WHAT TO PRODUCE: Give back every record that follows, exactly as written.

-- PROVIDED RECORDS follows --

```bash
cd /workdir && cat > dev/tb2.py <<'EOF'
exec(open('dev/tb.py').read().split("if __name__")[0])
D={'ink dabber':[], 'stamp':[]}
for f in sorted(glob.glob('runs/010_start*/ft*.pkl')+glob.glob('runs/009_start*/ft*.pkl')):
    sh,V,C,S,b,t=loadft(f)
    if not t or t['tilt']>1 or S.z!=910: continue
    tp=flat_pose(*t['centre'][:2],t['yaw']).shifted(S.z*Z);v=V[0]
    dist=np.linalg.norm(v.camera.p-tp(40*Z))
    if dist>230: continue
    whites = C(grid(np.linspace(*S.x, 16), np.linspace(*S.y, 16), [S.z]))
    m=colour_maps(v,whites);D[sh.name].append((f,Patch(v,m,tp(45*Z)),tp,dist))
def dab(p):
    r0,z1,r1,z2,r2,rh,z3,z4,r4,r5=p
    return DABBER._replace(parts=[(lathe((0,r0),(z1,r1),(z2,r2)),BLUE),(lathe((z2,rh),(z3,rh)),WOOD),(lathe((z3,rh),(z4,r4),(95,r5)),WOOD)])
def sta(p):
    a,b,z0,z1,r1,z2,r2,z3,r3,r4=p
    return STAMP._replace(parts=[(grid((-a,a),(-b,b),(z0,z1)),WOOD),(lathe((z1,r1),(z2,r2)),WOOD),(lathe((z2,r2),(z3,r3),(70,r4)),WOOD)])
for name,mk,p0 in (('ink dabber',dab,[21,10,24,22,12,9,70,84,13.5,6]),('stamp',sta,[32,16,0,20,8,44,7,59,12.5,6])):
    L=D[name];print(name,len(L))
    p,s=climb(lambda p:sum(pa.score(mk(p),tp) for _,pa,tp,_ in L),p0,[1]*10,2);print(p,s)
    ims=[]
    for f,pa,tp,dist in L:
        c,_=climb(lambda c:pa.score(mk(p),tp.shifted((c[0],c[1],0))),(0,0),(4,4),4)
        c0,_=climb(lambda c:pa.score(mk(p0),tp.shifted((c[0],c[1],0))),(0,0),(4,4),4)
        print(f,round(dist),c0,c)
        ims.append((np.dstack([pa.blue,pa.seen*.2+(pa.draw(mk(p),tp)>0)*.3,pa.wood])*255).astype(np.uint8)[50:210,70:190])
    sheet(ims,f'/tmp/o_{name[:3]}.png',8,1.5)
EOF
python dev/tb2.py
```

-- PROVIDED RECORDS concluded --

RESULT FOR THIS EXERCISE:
```bash
cd /workdir && cat > dev/tb2.py <<'EOF'
exec(open('dev/tb.py').read().split("if __name__")[0])
D={'ink dabber':[], 'stamp':[]}
for f in sorted(glob.glob('runs/010_start*/ft*.pkl')+glob.glob('runs/009_start*/ft*.pkl')):
    sh,V,C,S,b,t=loadft(f)
    if not t or t['tilt']>1 or S.z!=910: continue
    tp=flat_pose(*t['centre'][:2],t['yaw']).shifted(S.z*Z);v=V[0]
    dist=np.linalg.norm(v.camera.p-tp(40*Z))
    if dist>230: continue
    whites = C(grid(np.linspace(*S.x, 16), np.linspace(*S.y, 16), [S.z]))
    m=colour_maps(v,whites);D[sh.name].append((f,Patch(v,m,tp(45*Z)),tp,dist))
def dab(p):
    r0,z1,r1,z2,r2,rh,z3,z4,r4,r5=p
    return DABBER._replace(parts=[(lathe((0,r0),(z1,r1),(z2,r2)),BLUE),(lathe((z2,rh),(z3,rh)),WOOD),(lathe((z3,rh),(z4,r4),(95,r5)),WOOD)])
def sta(p):
    a,b,z0,z1,r1,z2,r2,z3,r3,r4=p
    return STAMP._replace(parts=[(grid((-a,a),(-b,b),(z0,z1)),WOOD),(lathe((z1,r1),(z2,r2)),WOOD),(lathe((z2,r2),(z3,r3),(70,r4)),WOOD)])
for name,mk,p0 in (('ink dabber',dab,[21,10,24,22,12,9,70,84,13.5,6]),('stamp',sta,[32,16,0,20,8,44,7,59,12.5,6])):
    L=D[name];print(name,len(L))
    p,s=climb(lambda p:sum(pa.score(mk(p),tp) for _,pa,tp,_ in L),p0,[1]*10,2);print(p,s)
    ims=[]
    for f,pa,tp,dist in L:
        c,_=climb(lambda c:pa.score(mk(p),tp.shifted((c[0],c[1],0))),(0,0),(4,4),4)
        c0,_=climb(lambda c:pa.score(mk(p0),tp.shifted((c[0],c[1],0))),(0,0),(4,4),4)
        print(f,round(dist),c0,c)
        ims.append((np.dstack([pa.blue,pa.seen*.2+(pa.draw(mk(p),tp)>0)*.3,pa.wood])*255).astype(np.uint8)[50:210,70:190])
    sheet(ims,f'/tmp/o_{name[:3]}.png',8,1.5)
EOF
python dev/tb2.py
```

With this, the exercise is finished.